Тогда Девушка попыталась открыть одну дверь, но и в этом
случае ее попытка не увенчалась успехом. Итак, она была пленницей.
«Ну конечно же, — подумала она. — Это вполне
логично».
Попыталась открыть вторую дверь только для того, чтобы
очистить совесть, и, к своему большому удивлению, заметила, что дверь
открылась. Она вела в ванную.
Сгорая от любопытства, Миллисент вошла сюда и не была
разочарована. Здесь была огромных размеров ванна, вделанная в пол, точно такую
же заказала он и она сама, если бы могла позволить себе построить дворец в
арабском стиле.
Комната освещалась с помощью окон, расположенных высоко
вверху, которые казались прозрачными. Пленница, когда еще намыливала тело,
подумала, что если бы у нее было что-либо, по чему можно было взобраться вверх,
она бы, возможно, могла взглянуть на внешний мир. Поэтому она выбралась из
ванны, вся еще в мыльной пене, и вошла в спальную комнату. Но как только она
переступила порог, тут же резко остановились, оказавшись лицом к лицу с
барбарином (так, она знала, на Востоке называли рабов из Черной Африки).

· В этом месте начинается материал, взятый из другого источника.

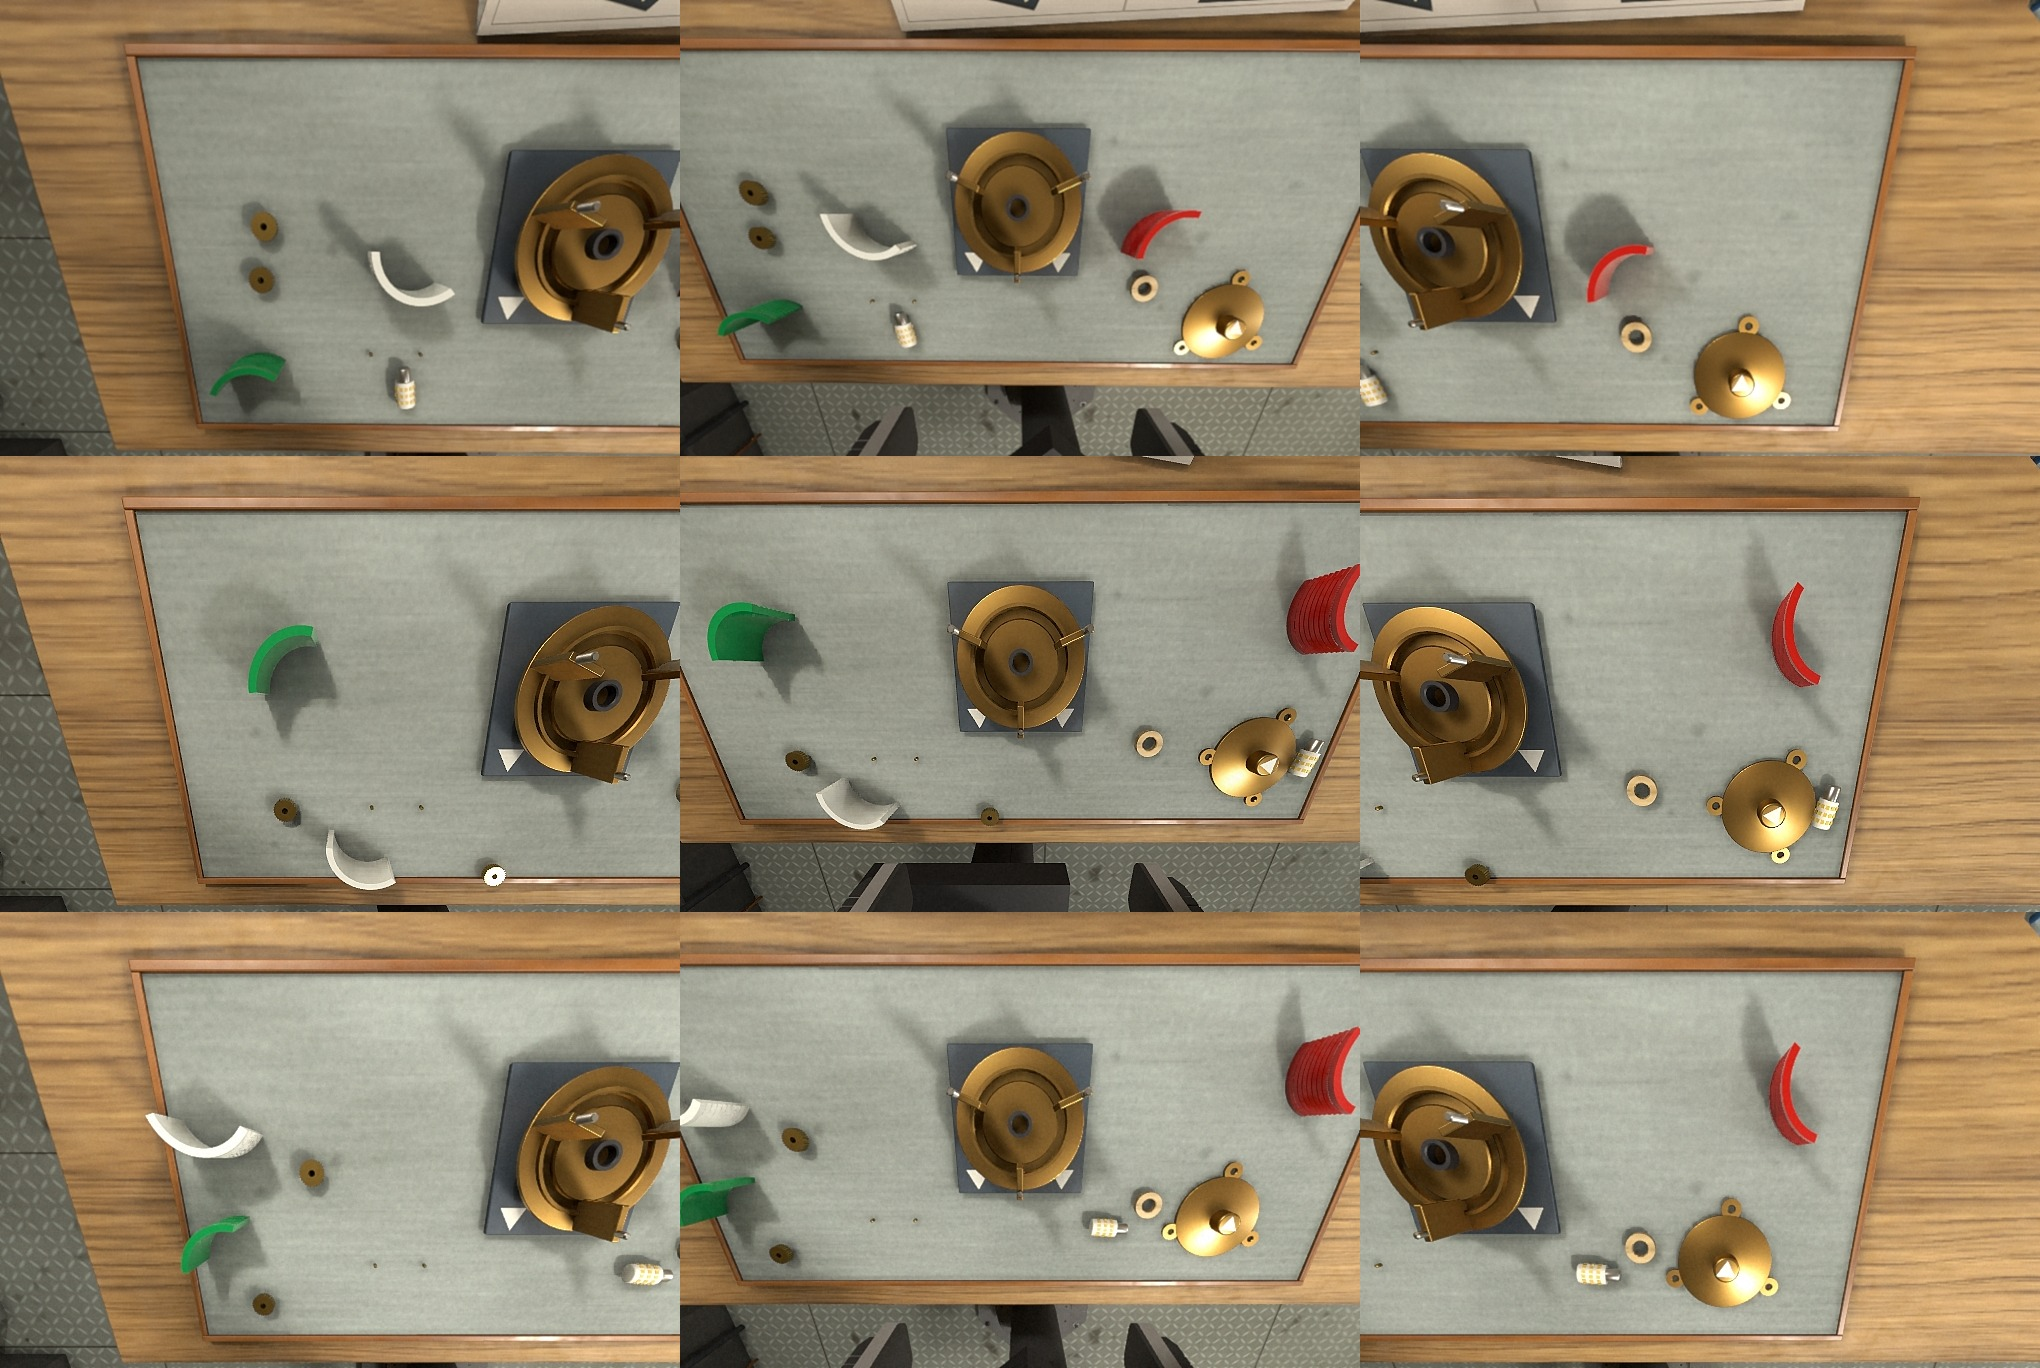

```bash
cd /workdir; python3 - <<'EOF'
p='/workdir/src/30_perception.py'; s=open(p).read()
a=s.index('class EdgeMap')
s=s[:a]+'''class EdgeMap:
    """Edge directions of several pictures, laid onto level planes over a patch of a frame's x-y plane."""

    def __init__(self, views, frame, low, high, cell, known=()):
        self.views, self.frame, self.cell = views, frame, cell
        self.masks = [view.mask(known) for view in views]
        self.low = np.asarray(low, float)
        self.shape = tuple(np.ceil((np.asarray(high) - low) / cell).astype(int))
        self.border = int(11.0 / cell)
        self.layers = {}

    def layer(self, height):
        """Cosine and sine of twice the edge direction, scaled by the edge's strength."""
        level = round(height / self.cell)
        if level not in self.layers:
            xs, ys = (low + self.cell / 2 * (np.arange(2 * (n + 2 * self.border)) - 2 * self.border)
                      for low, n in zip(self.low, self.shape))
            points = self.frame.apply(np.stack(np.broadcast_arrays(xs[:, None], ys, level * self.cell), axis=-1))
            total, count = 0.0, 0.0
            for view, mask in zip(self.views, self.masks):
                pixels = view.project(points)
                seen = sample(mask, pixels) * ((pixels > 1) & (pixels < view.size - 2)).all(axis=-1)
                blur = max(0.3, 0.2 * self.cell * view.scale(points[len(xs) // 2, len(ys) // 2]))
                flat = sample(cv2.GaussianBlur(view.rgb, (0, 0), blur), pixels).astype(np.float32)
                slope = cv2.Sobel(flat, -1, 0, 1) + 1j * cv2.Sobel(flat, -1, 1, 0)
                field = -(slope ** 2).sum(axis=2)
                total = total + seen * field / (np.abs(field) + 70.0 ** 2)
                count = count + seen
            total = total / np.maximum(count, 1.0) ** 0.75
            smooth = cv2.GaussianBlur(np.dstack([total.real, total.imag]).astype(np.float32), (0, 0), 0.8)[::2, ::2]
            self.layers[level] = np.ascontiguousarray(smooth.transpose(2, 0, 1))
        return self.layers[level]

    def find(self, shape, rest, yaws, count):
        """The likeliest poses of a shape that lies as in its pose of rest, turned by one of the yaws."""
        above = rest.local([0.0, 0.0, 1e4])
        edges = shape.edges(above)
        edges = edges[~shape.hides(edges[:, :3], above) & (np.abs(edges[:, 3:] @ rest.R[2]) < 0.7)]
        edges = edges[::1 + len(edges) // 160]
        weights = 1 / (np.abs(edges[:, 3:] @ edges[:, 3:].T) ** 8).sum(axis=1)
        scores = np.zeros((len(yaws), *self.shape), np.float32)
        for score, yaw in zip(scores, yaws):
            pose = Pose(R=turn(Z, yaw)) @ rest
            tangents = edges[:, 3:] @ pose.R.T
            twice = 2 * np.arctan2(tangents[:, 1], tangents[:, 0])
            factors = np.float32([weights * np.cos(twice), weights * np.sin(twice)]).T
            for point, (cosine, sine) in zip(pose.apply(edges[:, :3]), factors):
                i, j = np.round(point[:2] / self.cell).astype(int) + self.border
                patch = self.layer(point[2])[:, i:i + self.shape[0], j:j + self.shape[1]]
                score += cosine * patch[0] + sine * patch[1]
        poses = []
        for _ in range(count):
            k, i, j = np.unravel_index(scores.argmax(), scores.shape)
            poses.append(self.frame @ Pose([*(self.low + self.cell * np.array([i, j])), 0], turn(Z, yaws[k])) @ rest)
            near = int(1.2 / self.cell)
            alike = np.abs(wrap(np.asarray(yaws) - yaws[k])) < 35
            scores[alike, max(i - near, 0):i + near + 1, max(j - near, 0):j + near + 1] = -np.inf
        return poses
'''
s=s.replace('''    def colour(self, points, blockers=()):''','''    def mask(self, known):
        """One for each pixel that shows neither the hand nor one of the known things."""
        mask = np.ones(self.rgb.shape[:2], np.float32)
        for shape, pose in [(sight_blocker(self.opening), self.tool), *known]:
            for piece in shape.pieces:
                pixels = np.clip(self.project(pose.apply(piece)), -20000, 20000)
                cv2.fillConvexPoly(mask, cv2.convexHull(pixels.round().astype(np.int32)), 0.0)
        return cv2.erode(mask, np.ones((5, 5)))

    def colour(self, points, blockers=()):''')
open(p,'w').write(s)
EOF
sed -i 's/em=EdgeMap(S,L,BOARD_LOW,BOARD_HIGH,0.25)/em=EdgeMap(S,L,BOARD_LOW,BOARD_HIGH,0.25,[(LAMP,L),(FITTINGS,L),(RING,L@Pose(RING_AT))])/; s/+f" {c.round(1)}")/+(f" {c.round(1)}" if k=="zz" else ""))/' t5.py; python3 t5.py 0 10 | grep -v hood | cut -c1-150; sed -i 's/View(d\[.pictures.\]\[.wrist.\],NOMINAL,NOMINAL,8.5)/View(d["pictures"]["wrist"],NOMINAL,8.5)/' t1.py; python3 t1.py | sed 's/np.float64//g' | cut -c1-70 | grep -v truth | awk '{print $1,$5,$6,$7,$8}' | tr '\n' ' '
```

Двухметровый негр церемонно держал на вытянутых руках желтую
тунику Миллисент. Только сейчас она поняла, что не видела ее нигде с момента
своего пробуждения. Несомненно, с прибытием ее сюда тунику с нее сняли, чтобы
постирать и погладить ее — какая любезность! Но нет! Туника была такой же
пыльной и мятой. А кто тогда раздел ее? Директор музея? И куда подевался этот
ученый? И куда они задевали ее трусики?
У негра их не было. Миллисент, обуреваемая этими мыслями, и
не вспомнила, что она была голой. Она взяла у слуги свою одежду и поблагодарила
его своей чарующей улыбкой. Он ушел с некоторым недоумением, которое она
уловила. Это напомнило ей о том, что она должна сполоснуться.
Закончив туалет, она подумала, стоит ли ей одеваться?
Конечно, решила она, ведь тунику ей возвратили. Перед отъездом из Лондона ее
предупреждали о чувстве стыда у арабов, и она приехала сюда не для того, чтобы
приводить их в смущение. Поэтому она оделась — дело оказалось несложным, так
как весь ее гардероб состоял теперь всего лишь из одного предмета. А ее
сандалии? С удивлением она обнаружила их около кровати. И они не были почищены.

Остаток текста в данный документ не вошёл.